Pat Cummins Injury Prevention Workout | Men's Health Magazine Australia

Patrick Cummins: “It’s All About Leg Work.”

Hey Patty, thanks for joining us. How are preparations for the Ashes coming? Yeah really well thanks, just finished an ODI series in India a few weeks ago, had a couple weeks rest and now we’re into the start of the Sheffield Shield Summer which gives us an opportunity to play a couple games before […]

Hey Patty, thanks for joining us. How are preparations for the Ashes coming?

Yeah really well thanks, just finished an ODI series in India a few weeks ago, had a couple weeks rest and now we’re into the start of the Sheffield Shield Summer which gives us an opportunity to play a couple games before the Ashes so we’ll be ready to go by the first test at the Gabba.

You’ve been in good form lately, and undoubtedly, you’ve had a good period of staying injury free, what’s changed?

I think a few things. Just getting a little bit older has probably been the most important thing. My body has probably just developed a little bit more and I feel a bit stronger than I used to. Slight changes to my bowling action and getting fitter and stronger – probably a combination of a few things

Talk us through your injury prevention routine.

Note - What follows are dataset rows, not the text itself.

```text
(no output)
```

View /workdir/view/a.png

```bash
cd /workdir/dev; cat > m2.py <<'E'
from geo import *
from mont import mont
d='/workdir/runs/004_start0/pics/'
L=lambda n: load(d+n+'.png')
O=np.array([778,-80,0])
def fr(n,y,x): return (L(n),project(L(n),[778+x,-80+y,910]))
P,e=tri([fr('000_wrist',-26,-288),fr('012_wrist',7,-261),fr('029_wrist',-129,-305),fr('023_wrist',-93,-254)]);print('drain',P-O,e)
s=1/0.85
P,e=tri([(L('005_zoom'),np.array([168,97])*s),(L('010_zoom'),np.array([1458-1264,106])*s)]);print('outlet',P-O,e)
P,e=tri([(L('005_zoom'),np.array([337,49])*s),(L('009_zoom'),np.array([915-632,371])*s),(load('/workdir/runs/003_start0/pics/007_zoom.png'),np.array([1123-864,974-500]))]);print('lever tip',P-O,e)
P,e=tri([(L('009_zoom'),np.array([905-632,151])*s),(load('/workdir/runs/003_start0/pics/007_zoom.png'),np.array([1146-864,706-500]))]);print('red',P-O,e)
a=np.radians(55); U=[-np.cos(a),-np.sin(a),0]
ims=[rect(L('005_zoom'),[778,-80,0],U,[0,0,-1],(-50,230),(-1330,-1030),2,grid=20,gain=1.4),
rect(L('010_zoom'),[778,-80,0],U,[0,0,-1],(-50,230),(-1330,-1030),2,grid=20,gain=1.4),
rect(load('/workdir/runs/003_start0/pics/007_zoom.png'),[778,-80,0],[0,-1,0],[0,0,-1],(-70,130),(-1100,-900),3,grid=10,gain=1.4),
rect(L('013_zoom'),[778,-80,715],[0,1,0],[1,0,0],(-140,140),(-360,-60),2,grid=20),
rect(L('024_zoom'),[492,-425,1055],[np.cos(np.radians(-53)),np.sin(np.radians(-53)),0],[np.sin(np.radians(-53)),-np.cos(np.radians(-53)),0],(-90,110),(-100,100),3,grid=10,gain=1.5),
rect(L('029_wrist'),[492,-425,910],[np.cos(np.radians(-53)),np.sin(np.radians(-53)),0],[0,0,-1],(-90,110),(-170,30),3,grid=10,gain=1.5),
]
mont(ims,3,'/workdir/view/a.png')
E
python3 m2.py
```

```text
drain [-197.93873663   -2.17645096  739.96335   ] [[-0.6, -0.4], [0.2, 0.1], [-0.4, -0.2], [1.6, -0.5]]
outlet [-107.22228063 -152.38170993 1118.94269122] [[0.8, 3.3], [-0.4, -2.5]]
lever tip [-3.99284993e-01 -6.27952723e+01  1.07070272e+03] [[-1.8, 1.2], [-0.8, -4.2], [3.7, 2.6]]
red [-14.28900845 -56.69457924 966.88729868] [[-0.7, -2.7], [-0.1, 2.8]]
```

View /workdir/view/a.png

I guess after an injury, the first thing is about trying to get it back to 100%. For something like a bone injury which I’ve had a couple of, it’s about making sure the bone heals really well and once it has healed, it’s all about building up strength again and build up intensity. We do a lot of leg work and core work in the gym. Just trying to strength, trying to absorb all the forces that we bowl by getting big strong glutes. From there, it’s just a slow build up – bowling off a couple steps, half run-up, then full run-up, then up to match intensity that can take quite a few months –it’s a slow process.

So what does your typical workout look like? What are the strength priorities for a fast bowler? 

The main thing is our legs. We do front squatting, hip thrusting, single leg work – quite a bit of strength work around our legs and glutes. Then we’ll do a few rehab things, making sure our hamstrings are strong, our shoulders are strong for throwing and we’ll do a bit of dynamic stuff: some box jumping, just to keep our dynamic movement strong.

How do you stop the fear of re-injuring affect your confidence?

I just tell myself: it’s one of those things that’s going to happen to fast bowlers. I just try and control what I can, so that means getting as strong and fit as I can. I try to make my action as least taxing as possible, making myself confident in all those little things. From there, it’s just about playing enough cricket so you don’t have to worry about your injury – it’s a slow process sometimes.

What are your 5 essentials for a gym bag?

I’ve got to have my water bottle, my towel, my speakers or earphones, my protein shake for afterwards and I also like to stay fresh so maybe a Gillette razor as well.